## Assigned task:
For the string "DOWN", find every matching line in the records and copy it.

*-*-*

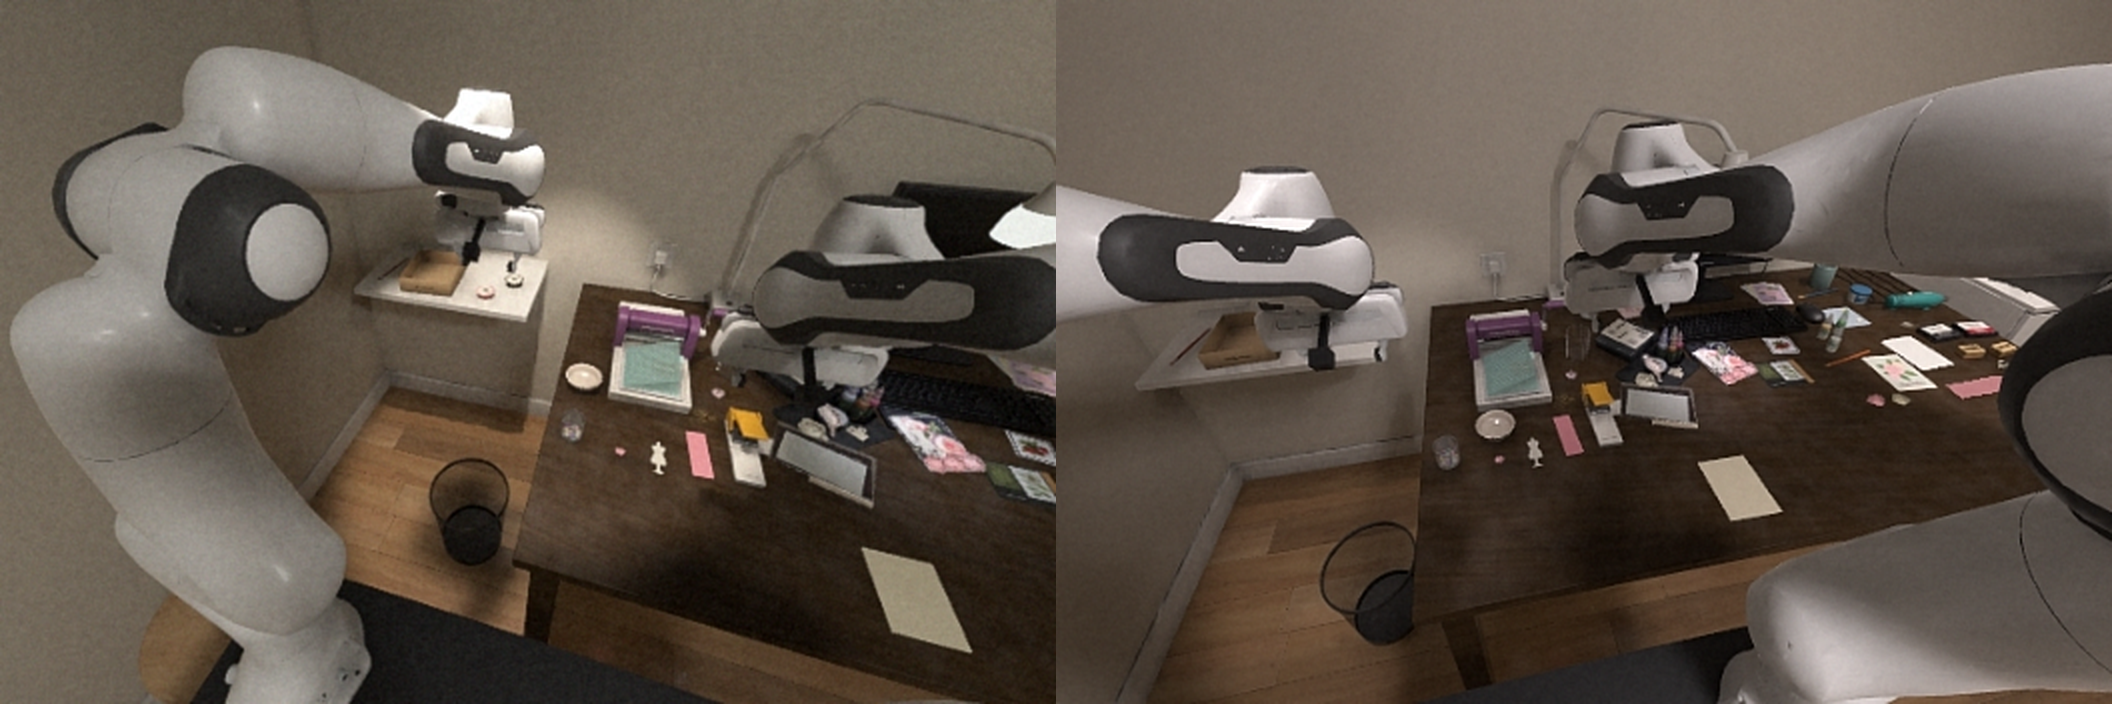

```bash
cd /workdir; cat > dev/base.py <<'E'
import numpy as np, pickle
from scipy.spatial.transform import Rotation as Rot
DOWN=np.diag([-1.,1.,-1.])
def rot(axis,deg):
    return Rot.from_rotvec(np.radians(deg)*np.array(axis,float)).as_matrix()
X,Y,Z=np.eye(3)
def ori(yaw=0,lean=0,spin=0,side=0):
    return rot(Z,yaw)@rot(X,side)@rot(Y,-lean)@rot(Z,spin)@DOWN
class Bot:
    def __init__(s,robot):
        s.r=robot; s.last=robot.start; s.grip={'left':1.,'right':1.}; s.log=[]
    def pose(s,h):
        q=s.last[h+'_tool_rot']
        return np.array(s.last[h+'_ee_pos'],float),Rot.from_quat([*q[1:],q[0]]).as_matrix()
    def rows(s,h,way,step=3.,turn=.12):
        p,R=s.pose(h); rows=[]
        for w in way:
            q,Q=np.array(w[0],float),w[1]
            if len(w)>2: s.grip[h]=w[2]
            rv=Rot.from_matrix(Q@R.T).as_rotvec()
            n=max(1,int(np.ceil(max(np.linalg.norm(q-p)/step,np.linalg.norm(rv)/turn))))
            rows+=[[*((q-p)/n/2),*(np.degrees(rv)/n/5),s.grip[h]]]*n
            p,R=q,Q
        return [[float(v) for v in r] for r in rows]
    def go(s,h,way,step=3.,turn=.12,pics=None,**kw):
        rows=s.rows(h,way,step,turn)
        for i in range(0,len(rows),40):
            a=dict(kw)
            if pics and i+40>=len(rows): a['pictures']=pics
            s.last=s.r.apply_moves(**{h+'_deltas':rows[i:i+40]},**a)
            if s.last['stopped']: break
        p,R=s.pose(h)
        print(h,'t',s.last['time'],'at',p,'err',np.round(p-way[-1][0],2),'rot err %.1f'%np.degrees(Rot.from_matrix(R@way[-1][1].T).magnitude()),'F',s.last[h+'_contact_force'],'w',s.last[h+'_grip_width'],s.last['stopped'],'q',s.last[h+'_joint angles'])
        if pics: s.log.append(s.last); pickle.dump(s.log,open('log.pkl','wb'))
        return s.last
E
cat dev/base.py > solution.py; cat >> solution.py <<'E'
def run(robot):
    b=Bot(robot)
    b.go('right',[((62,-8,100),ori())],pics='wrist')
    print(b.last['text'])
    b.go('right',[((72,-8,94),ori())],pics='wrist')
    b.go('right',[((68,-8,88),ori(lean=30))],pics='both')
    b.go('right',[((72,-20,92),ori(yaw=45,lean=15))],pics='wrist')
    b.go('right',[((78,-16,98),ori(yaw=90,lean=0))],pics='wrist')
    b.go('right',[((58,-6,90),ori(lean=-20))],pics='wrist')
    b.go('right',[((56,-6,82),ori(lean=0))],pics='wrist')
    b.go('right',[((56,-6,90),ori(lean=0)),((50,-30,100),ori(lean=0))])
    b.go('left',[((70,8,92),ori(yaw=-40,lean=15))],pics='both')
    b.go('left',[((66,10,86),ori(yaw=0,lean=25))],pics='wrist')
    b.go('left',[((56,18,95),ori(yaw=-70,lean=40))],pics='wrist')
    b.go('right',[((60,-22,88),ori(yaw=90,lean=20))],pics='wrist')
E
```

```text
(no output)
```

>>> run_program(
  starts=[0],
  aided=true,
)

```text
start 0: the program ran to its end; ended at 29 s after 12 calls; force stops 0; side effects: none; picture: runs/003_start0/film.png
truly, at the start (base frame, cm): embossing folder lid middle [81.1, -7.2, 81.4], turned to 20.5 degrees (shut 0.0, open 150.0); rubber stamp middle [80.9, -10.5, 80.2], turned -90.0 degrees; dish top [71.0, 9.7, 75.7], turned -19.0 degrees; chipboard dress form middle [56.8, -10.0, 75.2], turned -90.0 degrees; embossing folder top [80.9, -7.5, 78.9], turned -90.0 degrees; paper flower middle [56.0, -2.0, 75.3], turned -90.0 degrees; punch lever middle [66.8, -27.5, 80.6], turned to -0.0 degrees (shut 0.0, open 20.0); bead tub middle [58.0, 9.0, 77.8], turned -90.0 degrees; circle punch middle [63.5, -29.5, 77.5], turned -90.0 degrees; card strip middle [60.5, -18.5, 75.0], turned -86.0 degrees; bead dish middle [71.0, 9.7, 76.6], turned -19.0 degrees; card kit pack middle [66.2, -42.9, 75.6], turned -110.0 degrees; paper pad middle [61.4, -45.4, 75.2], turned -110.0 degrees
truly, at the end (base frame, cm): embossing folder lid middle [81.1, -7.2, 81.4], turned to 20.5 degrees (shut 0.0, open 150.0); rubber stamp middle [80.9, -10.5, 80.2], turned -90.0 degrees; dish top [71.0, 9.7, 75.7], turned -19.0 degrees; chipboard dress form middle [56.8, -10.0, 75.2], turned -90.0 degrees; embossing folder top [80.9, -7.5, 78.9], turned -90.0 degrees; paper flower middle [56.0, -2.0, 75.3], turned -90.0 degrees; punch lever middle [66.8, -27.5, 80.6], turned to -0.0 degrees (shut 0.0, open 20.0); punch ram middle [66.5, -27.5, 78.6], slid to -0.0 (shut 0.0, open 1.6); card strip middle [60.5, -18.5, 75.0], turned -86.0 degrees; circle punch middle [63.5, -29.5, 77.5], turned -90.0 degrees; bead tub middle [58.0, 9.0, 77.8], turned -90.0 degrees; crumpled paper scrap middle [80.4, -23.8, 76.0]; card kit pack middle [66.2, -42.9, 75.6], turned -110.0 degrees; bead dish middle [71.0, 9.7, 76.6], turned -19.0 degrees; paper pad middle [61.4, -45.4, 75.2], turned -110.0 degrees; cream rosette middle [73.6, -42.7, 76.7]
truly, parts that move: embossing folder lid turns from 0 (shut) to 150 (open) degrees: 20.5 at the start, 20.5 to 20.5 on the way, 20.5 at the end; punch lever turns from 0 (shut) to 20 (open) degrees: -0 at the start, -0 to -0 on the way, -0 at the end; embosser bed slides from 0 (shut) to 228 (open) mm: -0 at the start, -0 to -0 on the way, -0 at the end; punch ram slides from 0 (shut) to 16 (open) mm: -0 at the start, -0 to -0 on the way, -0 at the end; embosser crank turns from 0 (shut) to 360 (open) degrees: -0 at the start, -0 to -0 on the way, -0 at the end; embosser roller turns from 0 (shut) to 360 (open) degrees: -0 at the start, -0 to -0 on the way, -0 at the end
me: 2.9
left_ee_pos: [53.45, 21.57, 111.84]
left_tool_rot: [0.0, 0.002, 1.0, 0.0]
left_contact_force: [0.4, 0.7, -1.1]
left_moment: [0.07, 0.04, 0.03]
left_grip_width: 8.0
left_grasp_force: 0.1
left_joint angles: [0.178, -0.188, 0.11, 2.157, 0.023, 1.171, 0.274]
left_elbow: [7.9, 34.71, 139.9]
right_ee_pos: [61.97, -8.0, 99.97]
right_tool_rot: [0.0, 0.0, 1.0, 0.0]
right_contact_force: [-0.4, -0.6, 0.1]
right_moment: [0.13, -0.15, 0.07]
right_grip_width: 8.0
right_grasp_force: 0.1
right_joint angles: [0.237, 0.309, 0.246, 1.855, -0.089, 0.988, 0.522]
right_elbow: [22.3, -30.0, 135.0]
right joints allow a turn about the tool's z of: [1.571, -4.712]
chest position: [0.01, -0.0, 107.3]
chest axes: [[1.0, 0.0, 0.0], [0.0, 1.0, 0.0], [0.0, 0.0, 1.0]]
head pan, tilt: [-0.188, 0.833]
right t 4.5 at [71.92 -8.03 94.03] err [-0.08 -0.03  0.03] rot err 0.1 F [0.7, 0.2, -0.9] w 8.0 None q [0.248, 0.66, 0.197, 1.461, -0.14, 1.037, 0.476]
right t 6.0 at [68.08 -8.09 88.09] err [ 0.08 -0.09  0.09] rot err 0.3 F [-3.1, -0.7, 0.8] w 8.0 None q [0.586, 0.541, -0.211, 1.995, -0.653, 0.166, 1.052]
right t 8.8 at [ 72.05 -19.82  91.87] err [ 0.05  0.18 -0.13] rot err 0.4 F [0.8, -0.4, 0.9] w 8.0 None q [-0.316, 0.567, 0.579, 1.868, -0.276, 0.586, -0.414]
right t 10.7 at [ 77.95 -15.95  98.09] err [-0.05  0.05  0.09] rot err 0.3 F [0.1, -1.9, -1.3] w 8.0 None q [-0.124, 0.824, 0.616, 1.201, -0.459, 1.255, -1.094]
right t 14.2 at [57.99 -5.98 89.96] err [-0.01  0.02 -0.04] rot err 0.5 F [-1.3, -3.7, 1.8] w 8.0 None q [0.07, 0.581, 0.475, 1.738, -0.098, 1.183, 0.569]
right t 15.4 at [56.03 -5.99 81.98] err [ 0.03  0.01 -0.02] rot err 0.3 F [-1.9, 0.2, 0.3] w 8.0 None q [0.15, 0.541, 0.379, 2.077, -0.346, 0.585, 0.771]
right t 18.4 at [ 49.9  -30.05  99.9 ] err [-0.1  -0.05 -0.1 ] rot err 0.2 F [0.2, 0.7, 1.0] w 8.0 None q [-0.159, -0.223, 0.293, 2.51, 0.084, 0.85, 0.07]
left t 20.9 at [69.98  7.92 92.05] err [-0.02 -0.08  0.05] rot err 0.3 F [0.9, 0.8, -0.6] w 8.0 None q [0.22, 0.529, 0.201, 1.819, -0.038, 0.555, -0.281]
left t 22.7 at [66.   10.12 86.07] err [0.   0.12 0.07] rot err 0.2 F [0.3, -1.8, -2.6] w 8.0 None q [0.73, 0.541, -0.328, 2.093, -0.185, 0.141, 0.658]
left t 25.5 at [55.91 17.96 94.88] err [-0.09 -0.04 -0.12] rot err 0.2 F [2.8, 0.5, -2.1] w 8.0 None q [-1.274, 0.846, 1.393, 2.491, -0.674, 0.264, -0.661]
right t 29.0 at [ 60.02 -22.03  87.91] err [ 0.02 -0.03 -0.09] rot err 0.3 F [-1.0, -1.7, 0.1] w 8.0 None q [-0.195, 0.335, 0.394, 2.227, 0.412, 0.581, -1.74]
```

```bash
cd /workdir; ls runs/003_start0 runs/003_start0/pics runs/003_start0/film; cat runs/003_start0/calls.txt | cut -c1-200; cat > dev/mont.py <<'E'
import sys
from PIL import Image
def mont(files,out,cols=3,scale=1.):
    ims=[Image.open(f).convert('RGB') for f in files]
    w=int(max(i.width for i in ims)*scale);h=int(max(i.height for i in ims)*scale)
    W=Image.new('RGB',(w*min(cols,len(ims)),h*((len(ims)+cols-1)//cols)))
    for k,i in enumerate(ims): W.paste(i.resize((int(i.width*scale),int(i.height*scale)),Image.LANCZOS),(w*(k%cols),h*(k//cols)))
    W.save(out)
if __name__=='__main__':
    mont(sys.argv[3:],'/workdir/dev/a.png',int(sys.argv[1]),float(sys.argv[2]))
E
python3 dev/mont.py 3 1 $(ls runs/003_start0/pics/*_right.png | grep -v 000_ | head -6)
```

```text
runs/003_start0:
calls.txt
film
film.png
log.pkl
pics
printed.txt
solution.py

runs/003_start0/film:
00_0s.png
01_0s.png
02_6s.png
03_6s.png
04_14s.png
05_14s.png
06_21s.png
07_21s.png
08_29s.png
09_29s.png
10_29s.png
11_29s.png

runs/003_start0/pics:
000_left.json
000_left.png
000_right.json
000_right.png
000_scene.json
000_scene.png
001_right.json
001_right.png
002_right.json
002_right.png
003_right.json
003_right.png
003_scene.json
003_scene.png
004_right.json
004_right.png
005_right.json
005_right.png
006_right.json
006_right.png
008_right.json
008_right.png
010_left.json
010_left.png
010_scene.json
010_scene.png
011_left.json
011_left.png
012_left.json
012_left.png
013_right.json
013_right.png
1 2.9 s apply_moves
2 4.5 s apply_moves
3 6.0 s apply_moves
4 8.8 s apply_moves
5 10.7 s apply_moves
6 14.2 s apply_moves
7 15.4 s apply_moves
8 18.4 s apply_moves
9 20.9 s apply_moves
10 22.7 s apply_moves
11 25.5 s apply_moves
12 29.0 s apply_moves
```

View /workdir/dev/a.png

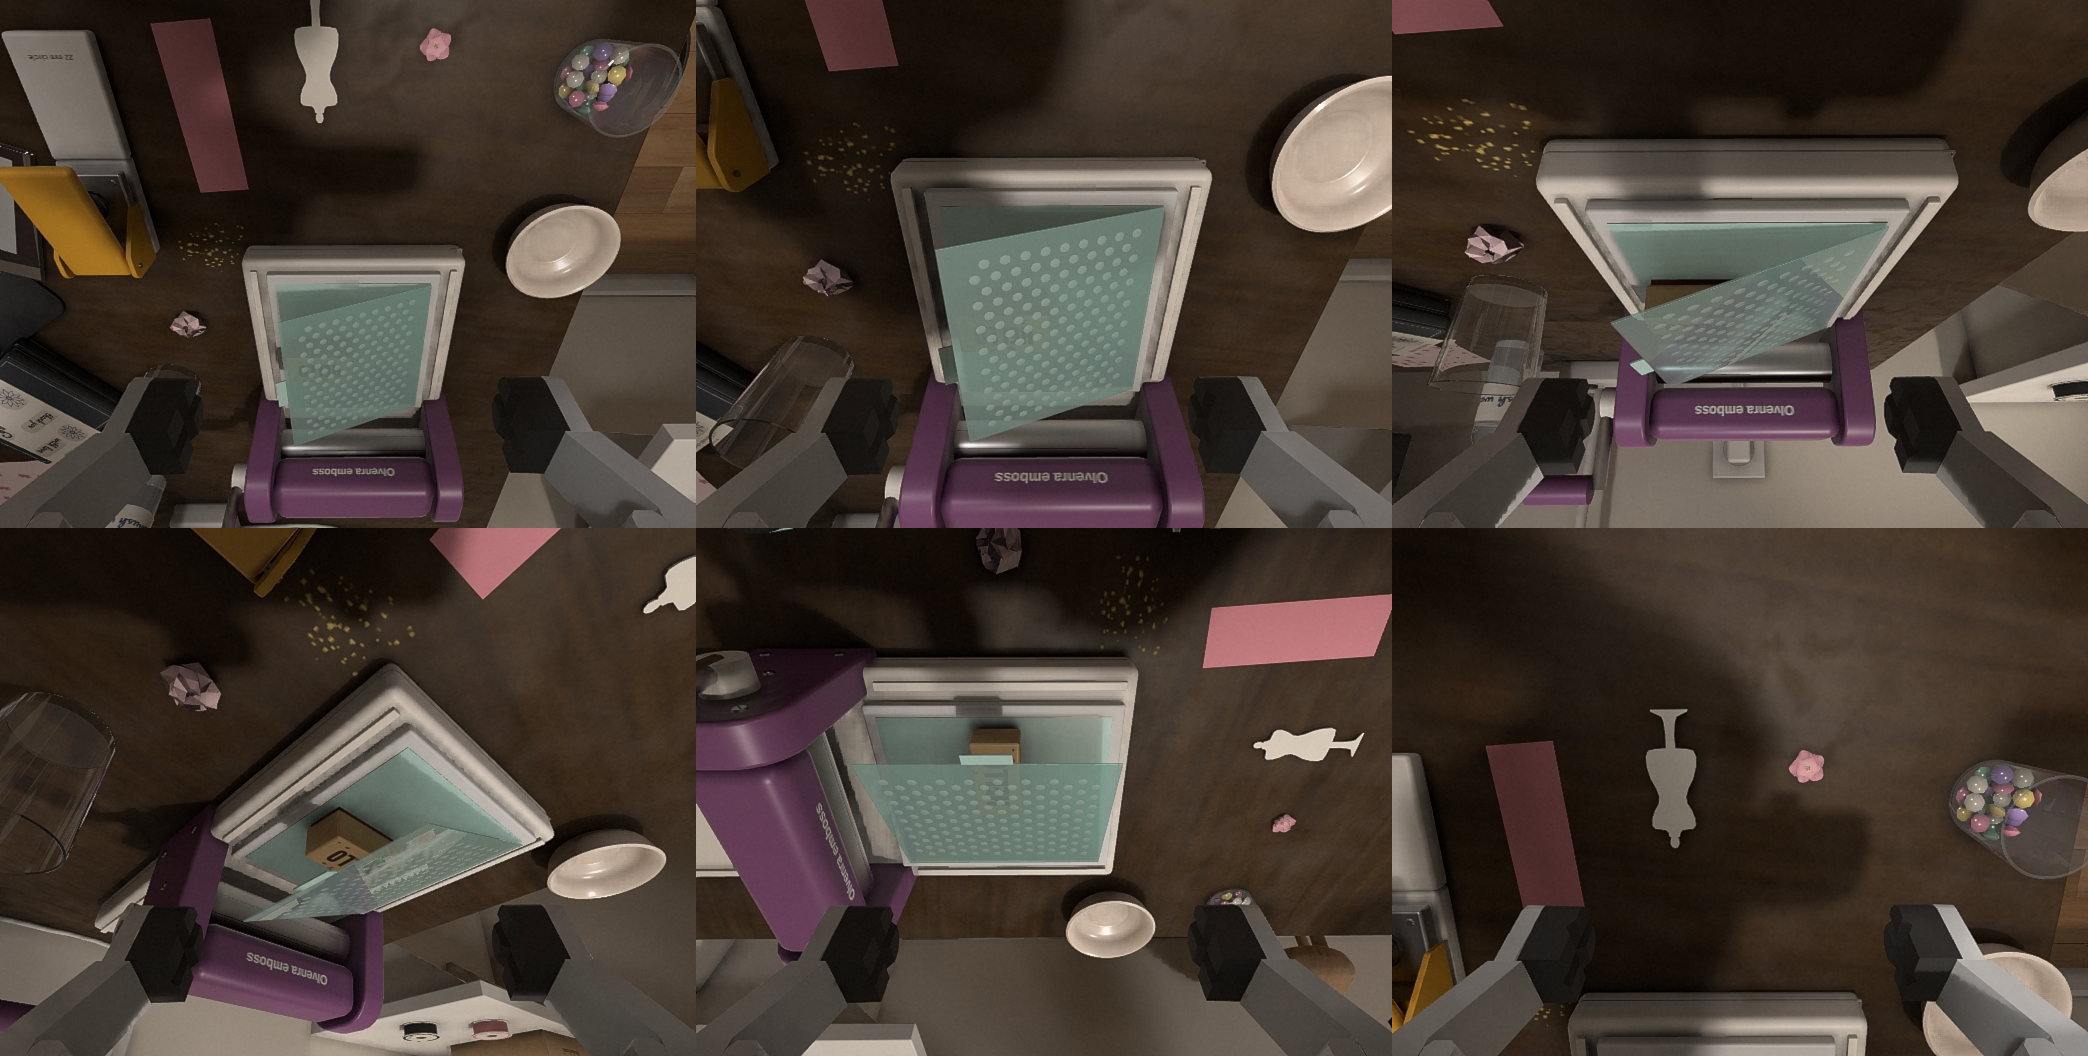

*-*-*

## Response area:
DOWN=np.diag([-1.,1.,-1.])
    return rot(Z,yaw)@rot(X,side)@rot(Y,-lean)@rot(Z,spin)@DOWN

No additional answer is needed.